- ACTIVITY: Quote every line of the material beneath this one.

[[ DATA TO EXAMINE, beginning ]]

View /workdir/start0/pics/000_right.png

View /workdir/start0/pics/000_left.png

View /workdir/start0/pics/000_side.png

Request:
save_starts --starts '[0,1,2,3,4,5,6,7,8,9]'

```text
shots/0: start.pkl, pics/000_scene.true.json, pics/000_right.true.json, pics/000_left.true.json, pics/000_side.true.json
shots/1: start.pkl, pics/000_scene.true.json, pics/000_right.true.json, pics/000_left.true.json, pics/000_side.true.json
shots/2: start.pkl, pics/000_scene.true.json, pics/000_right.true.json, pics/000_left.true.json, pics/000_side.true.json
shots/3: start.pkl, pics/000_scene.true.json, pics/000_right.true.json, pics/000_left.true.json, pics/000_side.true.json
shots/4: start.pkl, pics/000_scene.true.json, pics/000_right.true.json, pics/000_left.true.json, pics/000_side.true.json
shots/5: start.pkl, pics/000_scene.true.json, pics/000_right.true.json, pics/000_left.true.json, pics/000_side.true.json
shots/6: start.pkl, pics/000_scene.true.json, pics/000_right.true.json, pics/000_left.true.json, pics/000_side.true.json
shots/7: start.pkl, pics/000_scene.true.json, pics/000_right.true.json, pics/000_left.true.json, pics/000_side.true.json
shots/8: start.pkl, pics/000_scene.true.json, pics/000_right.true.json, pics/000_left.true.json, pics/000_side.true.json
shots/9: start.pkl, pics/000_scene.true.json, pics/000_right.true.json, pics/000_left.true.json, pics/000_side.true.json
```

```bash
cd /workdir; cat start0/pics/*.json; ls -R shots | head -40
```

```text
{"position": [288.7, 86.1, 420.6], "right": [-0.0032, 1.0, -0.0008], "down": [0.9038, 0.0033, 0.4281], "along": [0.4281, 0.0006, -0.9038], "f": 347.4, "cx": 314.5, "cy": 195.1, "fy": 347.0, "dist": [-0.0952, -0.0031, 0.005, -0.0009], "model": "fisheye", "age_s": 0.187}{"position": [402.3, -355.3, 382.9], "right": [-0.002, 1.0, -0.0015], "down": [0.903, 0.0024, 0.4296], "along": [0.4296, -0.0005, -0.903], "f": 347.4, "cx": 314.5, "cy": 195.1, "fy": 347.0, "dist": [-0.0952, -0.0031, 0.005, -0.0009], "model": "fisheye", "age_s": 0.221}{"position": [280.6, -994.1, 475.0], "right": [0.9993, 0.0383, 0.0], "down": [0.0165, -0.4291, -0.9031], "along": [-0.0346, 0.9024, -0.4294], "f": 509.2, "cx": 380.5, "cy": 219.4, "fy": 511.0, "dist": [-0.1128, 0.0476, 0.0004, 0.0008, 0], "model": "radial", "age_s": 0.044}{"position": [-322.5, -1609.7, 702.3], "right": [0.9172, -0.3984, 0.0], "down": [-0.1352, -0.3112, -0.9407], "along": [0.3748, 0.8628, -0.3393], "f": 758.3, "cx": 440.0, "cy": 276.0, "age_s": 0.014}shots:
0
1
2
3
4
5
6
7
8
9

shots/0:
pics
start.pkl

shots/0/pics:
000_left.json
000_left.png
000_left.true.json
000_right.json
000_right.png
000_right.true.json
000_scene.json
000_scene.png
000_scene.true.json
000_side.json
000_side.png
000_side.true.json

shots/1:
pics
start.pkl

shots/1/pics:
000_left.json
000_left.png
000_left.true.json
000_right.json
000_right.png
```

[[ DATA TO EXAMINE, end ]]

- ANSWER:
View /workdir/start0/pics/000_right.png

View /workdir/start0/pics/000_left.png

View /workdir/start0/pics/000_side.png

Request:
save_starts --starts '[0,1,2,3,4,5,6,7,8,9]'

```text
shots/0: start.pkl, pics/000_scene.true.json, pics/000_right.true.json, pics/000_left.true.json, pics/000_side.true.json
shots/1: start.pkl, pics/000_scene.true.json, pics/000_right.true.json, pics/000_left.true.json, pics/000_side.true.json
shots/2: start.pkl, pics/000_scene.true.json, pics/000_right.true.json, pics/000_left.true.json, pics/000_side.true.json
shots/3: start.pkl, pics/000_scene.true.json, pics/000_right.true.json, pics/000_left.true.json, pics/000_side.true.json
shots/4: start.pkl, pics/000_scene.true.json, pics/000_right.true.json, pics/000_left.true.json, pics/000_side.true.json
shots/5: start.pkl, pics/000_scene.true.json, pics/000_right.true.json, pics/000_left.true.json, pics/000_side.true.json
shots/6: start.pkl, pics/000_scene.true.json, pics/000_right.true.json, pics/000_left.true.json, pics/000_side.true.json
shots/7: start.pkl, pics/000_scene.true.json, pics/000_right.true.json, pics/000_left.true.json, pics/000_side.true.json
shots/8: start.pkl, pics/000_scene.true.json, pics/000_right.true.json, pics/000_left.true.json, pics/000_side.true.json
shots/9: start.pkl, pics/000_scene.true.json, pics/000_right.true.json, pics/000_left.true.json, pics/000_side.true.json
```

```bash
cd /workdir; cat start0/pics/*.json; ls -R shots | head -40
```

```text
{"position": [288.7, 86.1, 420.6], "right": [-0.0032, 1.0, -0.0008], "down": [0.9038, 0.0033, 0.4281], "along": [0.4281, 0.0006, -0.9038], "f": 347.4, "cx": 314.5, "cy": 195.1, "fy": 347.0, "dist": [-0.0952, -0.0031, 0.005, -0.0009], "model": "fisheye", "age_s": 0.187}{"position": [402.3, -355.3, 382.9], "right": [-0.002, 1.0, -0.0015], "down": [0.903, 0.0024, 0.4296], "along": [0.4296, -0.0005, -0.903], "f": 347.4, "cx": 314.5, "cy": 195.1, "fy": 347.0, "dist": [-0.0952, -0.0031, 0.005, -0.0009], "model": "fisheye", "age_s": 0.221}{"position": [280.6, -994.1, 475.0], "right": [0.9993, 0.0383, 0.0], "down": [0.0165, -0.4291, -0.9031], "along": [-0.0346, 0.9024, -0.4294], "f": 509.2, "cx": 380.5, "cy": 219.4, "fy": 511.0, "dist": [-0.1128, 0.0476, 0.0004, 0.0008, 0], "model": "radial", "age_s": 0.044}{"position": [-322.5, -1609.7, 702.3], "right": [0.9172, -0.3984, 0.0], "down": [-0.1352, -0.3112, -0.9407], "along": [0.3748, 0.8628, -0.3393], "f": 758.3, "cx": 440.0, "cy": 276.0, "age_s": 0.014}shots:
0
1
2
3
4
5
6
7
8
9

shots/0:
pics
start.pkl

shots/0/pics:
000_left.json
000_left.png
000_left.true.json
000_right.json
000_right.png
000_right.true.json
000_scene.json
000_scene.png
000_scene.true.json
000_side.json
000_side.png
000_side.true.json

shots/1:
pics
start.pkl

shots/1/pics:
000_left.json
000_left.png
000_left.true.json
000_right.json
000_right.png
```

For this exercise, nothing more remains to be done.